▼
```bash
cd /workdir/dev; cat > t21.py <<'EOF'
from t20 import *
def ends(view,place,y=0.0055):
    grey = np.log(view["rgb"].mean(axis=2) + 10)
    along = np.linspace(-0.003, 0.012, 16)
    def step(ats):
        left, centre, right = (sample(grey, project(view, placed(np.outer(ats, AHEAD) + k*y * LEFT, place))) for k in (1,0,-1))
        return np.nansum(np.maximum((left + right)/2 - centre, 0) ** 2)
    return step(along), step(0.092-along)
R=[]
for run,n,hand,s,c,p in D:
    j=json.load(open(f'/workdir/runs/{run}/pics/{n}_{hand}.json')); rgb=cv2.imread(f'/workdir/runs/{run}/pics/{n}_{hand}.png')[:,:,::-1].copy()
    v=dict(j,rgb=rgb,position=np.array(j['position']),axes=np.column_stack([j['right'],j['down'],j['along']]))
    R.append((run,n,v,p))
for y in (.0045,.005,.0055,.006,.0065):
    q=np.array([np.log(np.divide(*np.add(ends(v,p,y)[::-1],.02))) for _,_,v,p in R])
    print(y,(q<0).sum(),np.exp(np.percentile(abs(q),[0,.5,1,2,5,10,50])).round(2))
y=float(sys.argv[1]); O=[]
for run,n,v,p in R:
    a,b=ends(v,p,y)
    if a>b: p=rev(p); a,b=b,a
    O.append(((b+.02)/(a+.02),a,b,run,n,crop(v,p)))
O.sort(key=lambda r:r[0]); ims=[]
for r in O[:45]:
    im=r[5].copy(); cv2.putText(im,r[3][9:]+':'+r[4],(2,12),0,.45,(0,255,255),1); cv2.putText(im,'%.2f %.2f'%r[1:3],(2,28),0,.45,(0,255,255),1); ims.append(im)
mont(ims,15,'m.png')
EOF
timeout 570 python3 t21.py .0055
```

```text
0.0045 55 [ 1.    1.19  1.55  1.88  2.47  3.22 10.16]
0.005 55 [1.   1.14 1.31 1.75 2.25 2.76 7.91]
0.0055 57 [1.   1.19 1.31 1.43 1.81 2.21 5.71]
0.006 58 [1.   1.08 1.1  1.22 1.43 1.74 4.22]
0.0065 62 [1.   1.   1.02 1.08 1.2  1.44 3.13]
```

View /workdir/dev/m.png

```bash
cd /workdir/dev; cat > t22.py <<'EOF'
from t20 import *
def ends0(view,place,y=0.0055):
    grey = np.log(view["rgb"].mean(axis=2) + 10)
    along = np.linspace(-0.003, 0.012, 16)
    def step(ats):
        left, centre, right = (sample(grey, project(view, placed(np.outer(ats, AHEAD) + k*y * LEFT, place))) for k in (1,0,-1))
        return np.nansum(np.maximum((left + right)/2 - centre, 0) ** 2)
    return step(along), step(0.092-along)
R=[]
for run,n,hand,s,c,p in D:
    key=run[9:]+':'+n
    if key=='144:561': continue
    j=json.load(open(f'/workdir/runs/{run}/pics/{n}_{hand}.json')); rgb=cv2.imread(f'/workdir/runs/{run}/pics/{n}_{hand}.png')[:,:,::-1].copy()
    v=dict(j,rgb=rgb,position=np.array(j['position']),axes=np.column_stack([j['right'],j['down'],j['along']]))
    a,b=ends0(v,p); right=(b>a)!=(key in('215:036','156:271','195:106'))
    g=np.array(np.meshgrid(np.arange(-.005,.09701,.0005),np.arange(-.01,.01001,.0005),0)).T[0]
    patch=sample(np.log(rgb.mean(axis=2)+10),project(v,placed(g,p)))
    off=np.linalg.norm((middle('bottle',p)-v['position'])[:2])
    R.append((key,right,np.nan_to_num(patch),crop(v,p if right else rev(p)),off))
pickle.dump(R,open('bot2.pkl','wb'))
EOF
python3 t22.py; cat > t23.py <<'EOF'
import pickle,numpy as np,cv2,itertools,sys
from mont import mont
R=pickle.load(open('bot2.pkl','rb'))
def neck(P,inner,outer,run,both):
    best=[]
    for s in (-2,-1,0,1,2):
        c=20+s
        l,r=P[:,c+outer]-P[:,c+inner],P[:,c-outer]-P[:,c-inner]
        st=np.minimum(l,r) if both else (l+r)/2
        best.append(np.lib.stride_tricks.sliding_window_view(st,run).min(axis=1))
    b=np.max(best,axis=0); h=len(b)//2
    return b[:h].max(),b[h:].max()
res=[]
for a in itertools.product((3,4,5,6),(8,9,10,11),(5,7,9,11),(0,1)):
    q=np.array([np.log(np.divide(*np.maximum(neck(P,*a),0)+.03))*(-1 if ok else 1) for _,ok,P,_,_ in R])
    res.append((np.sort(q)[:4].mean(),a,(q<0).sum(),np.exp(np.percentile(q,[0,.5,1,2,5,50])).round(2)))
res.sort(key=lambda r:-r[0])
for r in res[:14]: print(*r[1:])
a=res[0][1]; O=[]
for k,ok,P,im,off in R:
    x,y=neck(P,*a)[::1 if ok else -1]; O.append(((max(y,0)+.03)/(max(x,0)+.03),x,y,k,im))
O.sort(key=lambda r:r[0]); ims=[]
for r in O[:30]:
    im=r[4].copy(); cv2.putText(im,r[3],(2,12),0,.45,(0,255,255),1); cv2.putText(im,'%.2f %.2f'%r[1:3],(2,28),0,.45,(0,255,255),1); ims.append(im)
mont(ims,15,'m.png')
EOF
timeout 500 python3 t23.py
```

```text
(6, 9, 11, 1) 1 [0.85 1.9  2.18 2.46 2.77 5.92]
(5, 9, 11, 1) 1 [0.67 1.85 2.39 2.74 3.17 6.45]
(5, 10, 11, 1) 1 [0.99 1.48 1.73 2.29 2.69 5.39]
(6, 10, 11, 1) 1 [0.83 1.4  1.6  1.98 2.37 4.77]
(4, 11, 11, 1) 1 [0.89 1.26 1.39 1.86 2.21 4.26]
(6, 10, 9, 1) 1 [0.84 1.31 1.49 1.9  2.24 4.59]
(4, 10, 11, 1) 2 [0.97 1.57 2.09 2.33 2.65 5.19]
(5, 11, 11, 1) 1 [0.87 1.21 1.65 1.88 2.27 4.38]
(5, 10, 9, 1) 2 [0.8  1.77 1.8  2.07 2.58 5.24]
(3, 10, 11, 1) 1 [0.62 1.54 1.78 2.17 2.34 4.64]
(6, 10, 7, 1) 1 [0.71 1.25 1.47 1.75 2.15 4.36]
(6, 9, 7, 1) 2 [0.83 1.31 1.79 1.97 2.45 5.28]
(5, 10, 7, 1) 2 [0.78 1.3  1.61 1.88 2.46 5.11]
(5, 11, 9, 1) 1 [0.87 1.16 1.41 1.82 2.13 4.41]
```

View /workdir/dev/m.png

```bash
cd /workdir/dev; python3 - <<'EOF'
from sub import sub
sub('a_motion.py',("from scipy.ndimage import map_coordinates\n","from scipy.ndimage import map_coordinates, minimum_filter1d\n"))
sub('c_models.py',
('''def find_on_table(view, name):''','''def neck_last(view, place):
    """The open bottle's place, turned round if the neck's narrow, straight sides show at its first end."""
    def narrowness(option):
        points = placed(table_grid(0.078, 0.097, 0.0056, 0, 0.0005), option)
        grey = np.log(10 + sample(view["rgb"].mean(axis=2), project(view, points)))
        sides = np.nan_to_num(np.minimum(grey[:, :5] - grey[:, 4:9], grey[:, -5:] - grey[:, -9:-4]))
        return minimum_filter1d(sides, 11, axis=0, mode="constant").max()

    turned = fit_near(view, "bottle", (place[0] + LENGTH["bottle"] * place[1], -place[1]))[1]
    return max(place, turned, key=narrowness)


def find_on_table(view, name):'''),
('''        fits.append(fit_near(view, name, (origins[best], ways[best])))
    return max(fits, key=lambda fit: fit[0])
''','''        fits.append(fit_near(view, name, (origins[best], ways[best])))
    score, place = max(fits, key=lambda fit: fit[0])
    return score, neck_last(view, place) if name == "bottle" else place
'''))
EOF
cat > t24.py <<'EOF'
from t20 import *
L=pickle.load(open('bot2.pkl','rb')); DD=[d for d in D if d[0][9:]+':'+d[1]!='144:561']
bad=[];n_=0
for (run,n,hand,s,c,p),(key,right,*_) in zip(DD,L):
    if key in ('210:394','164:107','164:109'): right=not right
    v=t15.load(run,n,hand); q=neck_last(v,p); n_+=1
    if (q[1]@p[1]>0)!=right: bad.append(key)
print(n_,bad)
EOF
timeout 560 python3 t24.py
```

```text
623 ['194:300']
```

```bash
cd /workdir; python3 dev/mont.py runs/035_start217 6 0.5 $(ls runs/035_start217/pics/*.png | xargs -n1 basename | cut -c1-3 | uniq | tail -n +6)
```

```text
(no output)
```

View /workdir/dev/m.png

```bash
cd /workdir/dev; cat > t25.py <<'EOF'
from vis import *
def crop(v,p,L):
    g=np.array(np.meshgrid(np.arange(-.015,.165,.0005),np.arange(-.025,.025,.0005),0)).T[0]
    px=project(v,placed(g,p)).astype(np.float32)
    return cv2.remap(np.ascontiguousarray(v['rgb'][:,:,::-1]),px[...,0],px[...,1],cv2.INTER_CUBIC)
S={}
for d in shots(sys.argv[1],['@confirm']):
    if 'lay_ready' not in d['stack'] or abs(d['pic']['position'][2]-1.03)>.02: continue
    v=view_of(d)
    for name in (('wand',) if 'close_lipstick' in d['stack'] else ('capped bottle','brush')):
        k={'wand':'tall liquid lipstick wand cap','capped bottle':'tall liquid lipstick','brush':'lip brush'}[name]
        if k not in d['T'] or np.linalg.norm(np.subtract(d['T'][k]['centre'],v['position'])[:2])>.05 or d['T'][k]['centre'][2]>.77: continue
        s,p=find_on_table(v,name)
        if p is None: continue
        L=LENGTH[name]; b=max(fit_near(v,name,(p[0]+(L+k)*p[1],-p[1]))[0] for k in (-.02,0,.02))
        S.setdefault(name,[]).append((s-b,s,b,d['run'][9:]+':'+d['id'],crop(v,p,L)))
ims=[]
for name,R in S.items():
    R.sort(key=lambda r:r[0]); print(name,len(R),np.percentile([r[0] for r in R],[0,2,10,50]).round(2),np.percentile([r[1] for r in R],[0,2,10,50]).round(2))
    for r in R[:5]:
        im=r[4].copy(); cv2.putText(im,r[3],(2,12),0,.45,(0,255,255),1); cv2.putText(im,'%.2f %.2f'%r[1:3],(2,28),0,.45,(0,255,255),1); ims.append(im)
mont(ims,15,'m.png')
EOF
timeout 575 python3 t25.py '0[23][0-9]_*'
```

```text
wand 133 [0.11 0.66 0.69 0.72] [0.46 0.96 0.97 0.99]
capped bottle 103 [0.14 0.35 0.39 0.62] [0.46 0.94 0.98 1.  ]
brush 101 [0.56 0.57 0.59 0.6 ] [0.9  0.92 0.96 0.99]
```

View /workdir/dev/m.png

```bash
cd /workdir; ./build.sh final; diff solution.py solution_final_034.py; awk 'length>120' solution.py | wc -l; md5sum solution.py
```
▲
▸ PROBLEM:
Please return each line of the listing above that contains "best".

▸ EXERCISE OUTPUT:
    best=[]
        best.append(np.lib.stride_tricks.sliding_window_view(st,run).min(axis=1))
    b=np.max(best,axis=0); h=len(b)//2
('''        fits.append(fit_near(view, name, (origins[best], ways[best])))
''','''        fits.append(fit_near(view, name, (origins[best], ways[best])))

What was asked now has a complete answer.